By: Bill Willingham (story), Mark Buckingham (pencils), Steve Leialoha (inks), Lee Loughridge (colors)

The Story: Evidently, no one ever told Dare about the downsides of heroism.

The Review: I have to confess that when I first picked up this series, I almost regretted it shortly afterward.  The story arc running at that time involved the Fables anxiously awaiting their doom by Mister Dark, only to have the North Wind step in and save them all at the last minute.  This development was deeply disappointing as it just sucked away all the tension Willingham built up over this impossible foe, basically concluding with two godlike immortals fading out quietly.

I figured if this was the kind of finish I could expect on a storyline with stakes this big, what could I expect with later arcs that had less scale?  Anyway, I stayed on; it would’ve felt a little silly dropping the title when after only three issues.  Since then, we’ve had quite a bit of soft material (the entire contest for the new North Wind was pretty much just for fun), and only now have we reached a point in Fables where you feel you have something to lose.

By this issue, Therese has nothing left to do except wait either to be saved or to eventually perish by starvation or regicide.  It’s pretty clear that whatever the Madland toys thought would happen to them when she became their queen probably isn’t going to work out.  Indeed, they’ve finally just started to catch on to that notion themselves, though it’s unclear how they’ll deal with that realization.  It makes you wonder how they came to this semi-religious tradition in the first place.

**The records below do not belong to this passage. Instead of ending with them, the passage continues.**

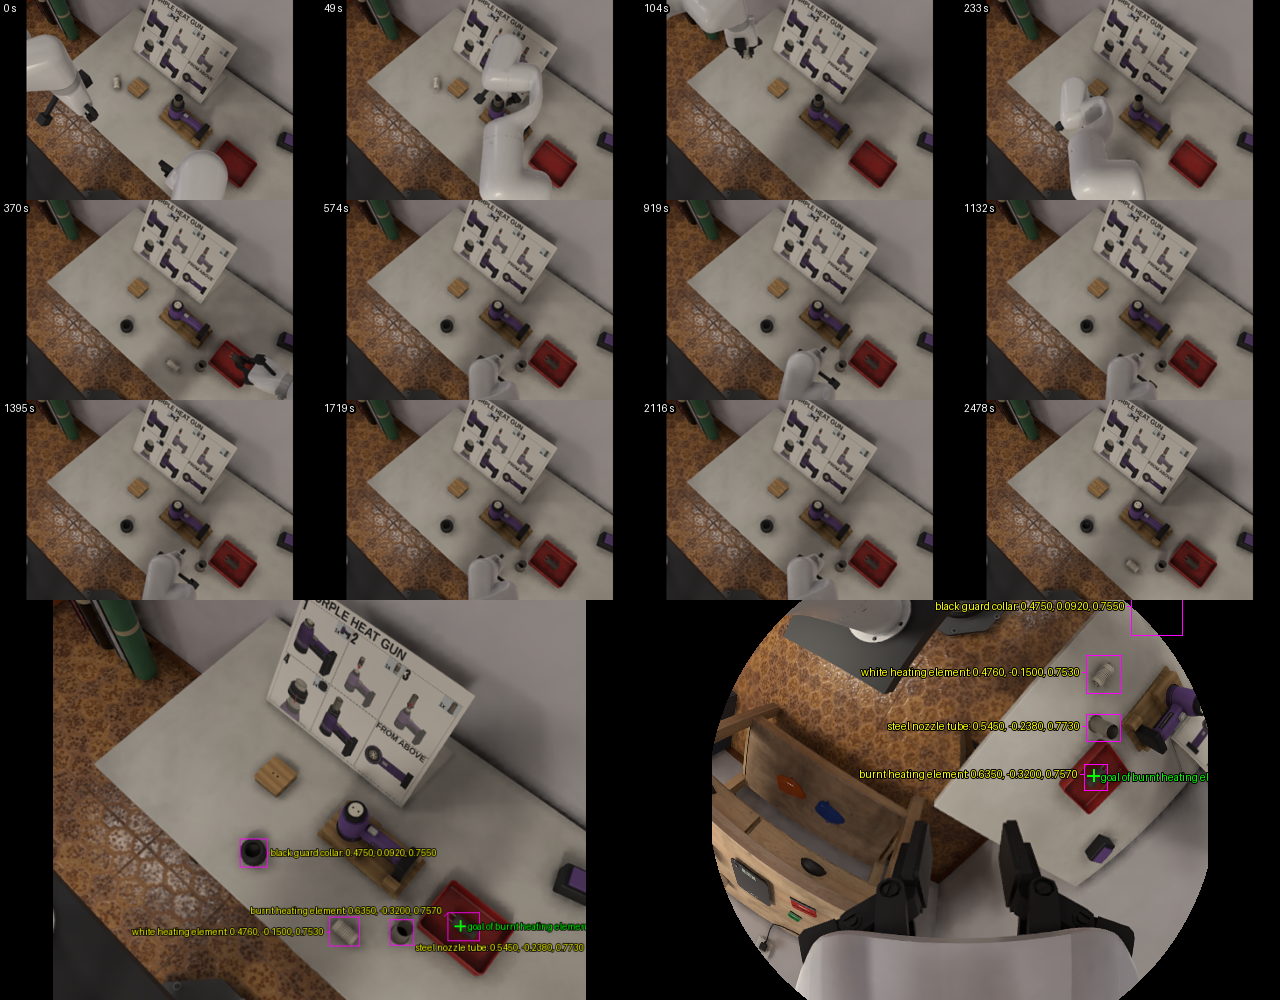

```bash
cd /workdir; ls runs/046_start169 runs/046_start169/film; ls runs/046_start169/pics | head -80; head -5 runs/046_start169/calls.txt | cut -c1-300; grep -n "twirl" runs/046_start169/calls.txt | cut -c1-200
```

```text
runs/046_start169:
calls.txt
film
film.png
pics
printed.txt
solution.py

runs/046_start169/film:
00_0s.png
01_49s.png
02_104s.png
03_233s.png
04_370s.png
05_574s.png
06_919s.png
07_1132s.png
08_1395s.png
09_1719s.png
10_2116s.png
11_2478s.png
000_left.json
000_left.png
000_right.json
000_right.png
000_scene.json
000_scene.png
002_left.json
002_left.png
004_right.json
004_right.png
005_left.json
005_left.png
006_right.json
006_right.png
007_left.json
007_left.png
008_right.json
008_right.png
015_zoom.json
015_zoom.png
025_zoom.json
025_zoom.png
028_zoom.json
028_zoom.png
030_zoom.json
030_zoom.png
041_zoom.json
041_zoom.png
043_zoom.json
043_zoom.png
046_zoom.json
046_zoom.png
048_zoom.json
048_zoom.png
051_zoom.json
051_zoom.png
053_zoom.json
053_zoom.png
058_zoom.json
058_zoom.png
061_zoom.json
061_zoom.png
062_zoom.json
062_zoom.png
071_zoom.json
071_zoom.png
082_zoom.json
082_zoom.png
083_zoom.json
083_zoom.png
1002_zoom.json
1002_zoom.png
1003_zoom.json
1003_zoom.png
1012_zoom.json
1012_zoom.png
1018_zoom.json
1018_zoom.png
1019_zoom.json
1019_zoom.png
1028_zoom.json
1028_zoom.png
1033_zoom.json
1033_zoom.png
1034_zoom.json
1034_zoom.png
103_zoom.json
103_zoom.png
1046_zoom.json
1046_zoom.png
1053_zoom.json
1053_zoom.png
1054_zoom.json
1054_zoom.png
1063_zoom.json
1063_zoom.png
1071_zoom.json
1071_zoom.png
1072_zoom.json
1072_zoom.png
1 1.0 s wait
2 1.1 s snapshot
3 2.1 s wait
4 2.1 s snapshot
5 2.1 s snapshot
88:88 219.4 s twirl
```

Religion, or at least religious motifs, plays a huge role in this issue.  In addition to Arthurian legend and Celtic mythology, Willingham definitely casts Darien as a Christ figure.  He goes through his own agony in the garden at the beginning of the issue, receiving and resisting visions which all tell him what he must give up to save the day.  Yet if he turns out to be the sacrificial lamb in this story, then he’ll be saving more than just his sister.  The repeated mention of the Fisher King reminds you in that tale, the destined knight would restore not only the king’s health, but that of his wasted land as well.

Major spoiler alert.  Ah, man.  Dare.  Granted, I never much liked the cocky little brat, but I definitely would never wish this kind of ending for a kid, even a fictional one.  Perhaps even sadder than seeing his final act is his physical and psychological toil leading up to it.  He strives at first to find a way to avoid the hard choice, but once he chooses, he still has to labor to make it happen, essentially digging his own grave.  Believe me when I say it’s one of the more shudder-inducing scenes you’ll have seen in a long time.

Buckingham rises up to the occasion by depicting it with great taste and reservation.  He realizes the substance of the scene is graphic enough; simply drawing it straight gets the job done without exploiting the violence of it.  That said, his strength has always leaned more towards design than anything else, and he proves it with all the stained glass-inspired imagery he uses for Darien’s visions, reinforcing the metaphor of Dare as religious martyr.

Talk about Bufkin in Oz, you say?  If I must.  As you might well imagine, revolution in that wacky land has its humorous side, even at its bloodiest.  Shawn McManus approaches his little feature with a bright, lively hand, in rather grim contrast to the actual atrocity taking place.  And I suppose it’s worth mentioning Bufkin’s intelligent, philosophical method of rebellion.  Who knew a wingless monkey could have such leadership skills?

Conclusion: A praiseworthy issue, if only because Willingham tackles an exceptionally sensitive and outrageous subject with such care that it never once feels unnecessary or gratuitous.

Grade: B+

– Minhquan Nguyen

Some Musings: – Boy, it’s weird seeing grown-up Ambrose.  Still a bid pudgy around the middle I see, though the leather jacket suits him.